Aquele filho pentelho de 17 anos te atormenta pedindo o carro pra ir surfar no litoral?

Não perca tempo nem paciência. Solte logo um definitivo: “Marquinhos, prestatenção, filho querido, NEM FODENDO!". O impertinente se manca na hora e vai pro Shopping se encontrar com a turma numa boa e você fecha os olhos e volta a curtir o CD do Lupicínio.



Por sua vez, o "porra nenhuma!" atendeu tão plenamente as situações onde nosso ego exigia não só a definição de uma negação, mas também o justo escárnio contra descarados blefes, que hoje é totalmente impossível imaginar que possamos viver sem ele em nosso cotidiano profissional. Como comentar a bravata daquele chefe idiota senão com um "é PhD porra nenhuma!", ou "ele redigiu aquele relatório sozinho porra nenhuma! O "porra nenhuma", como vocês podem ver, nos provê sensações de incrível bem estar interior. É como se estivéssemos fazendo a tardia e justa denúncia pública de um canalha. São dessa mesma gênese os clássicos "aspone", "chepone", "repone" e, mais recentemente, o "prepone" - presidente de porra nenhuma.

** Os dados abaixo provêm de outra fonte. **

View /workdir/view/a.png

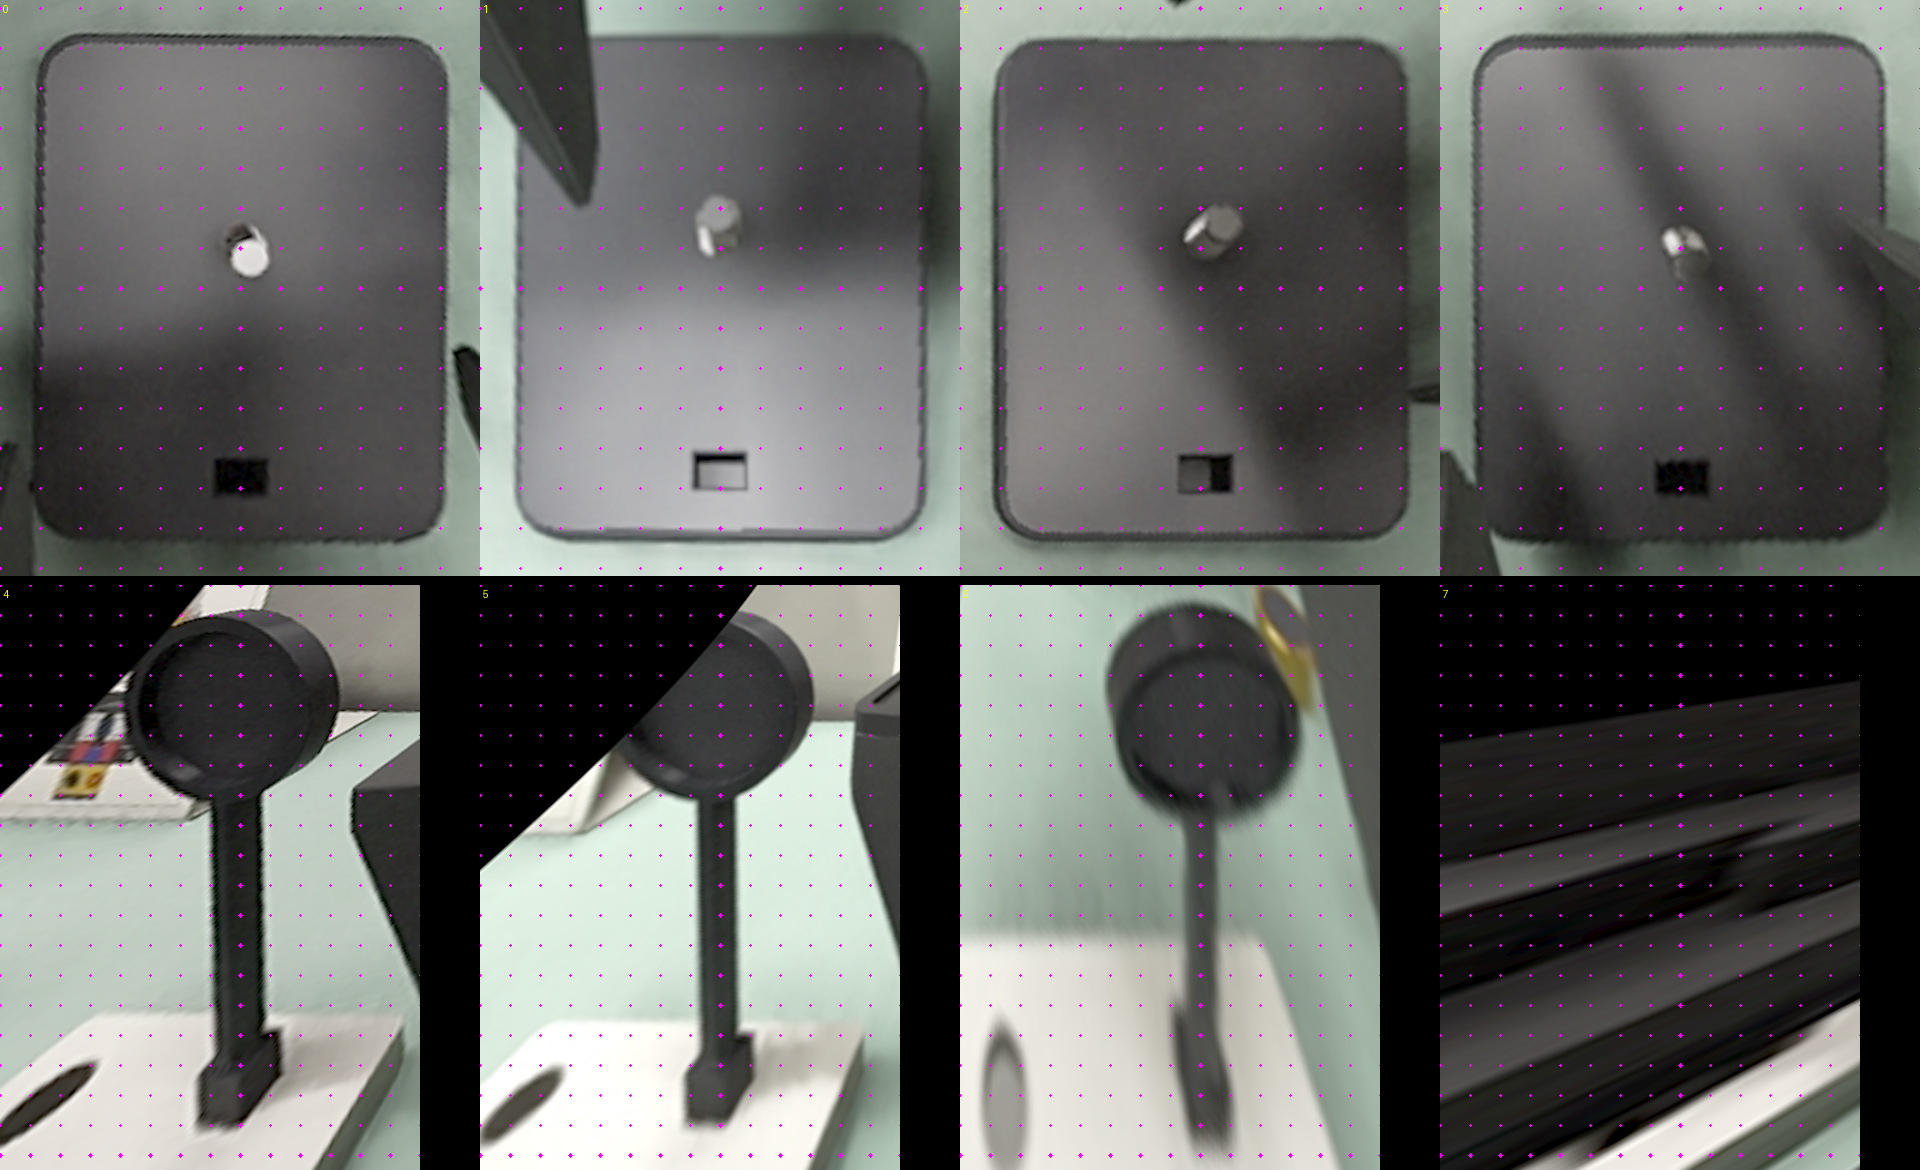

Há outros palavrões igualmente clássicos. Pense na sonoridade de um "Puta-que-pariu!", ou seu correlato "Puta-que-o-pariu!", falados assim, cadenciadamente, sílaba por sílaba. Diante de uma notícia irritante qualquer um "puta-que-o-pariu!" dito assim te coloca outra vez em seu eixo. Seus neurônios têm o devido tempo e clima para se reorganizar e sacar a atitude que lhe permitirá dar um merecido troco ou o safar de maiores dores de cabeça.



E o que dizer de nosso famoso "vai tomar no cu!"?

E sua maravilhosa e reforçadora derivação "vai tomar no

olho do seu cu!". Você já imaginou o bem que alguém faz a si próprio e

aos seus quando, passado o limite do suportável, se dirige ao

canalha de seu interlocutor e solta:

"Chega! Vai tomar no olho do seu cu!"? Pronto, você retomou as rédeas de sua vida, sua auto-estima. Desabotoa a camisa e saia à rua, vento batendo na face,

olhar firme, cabeça erguida, um delicioso sorriso de vitória e renovado e amor-íntimo nos lábios.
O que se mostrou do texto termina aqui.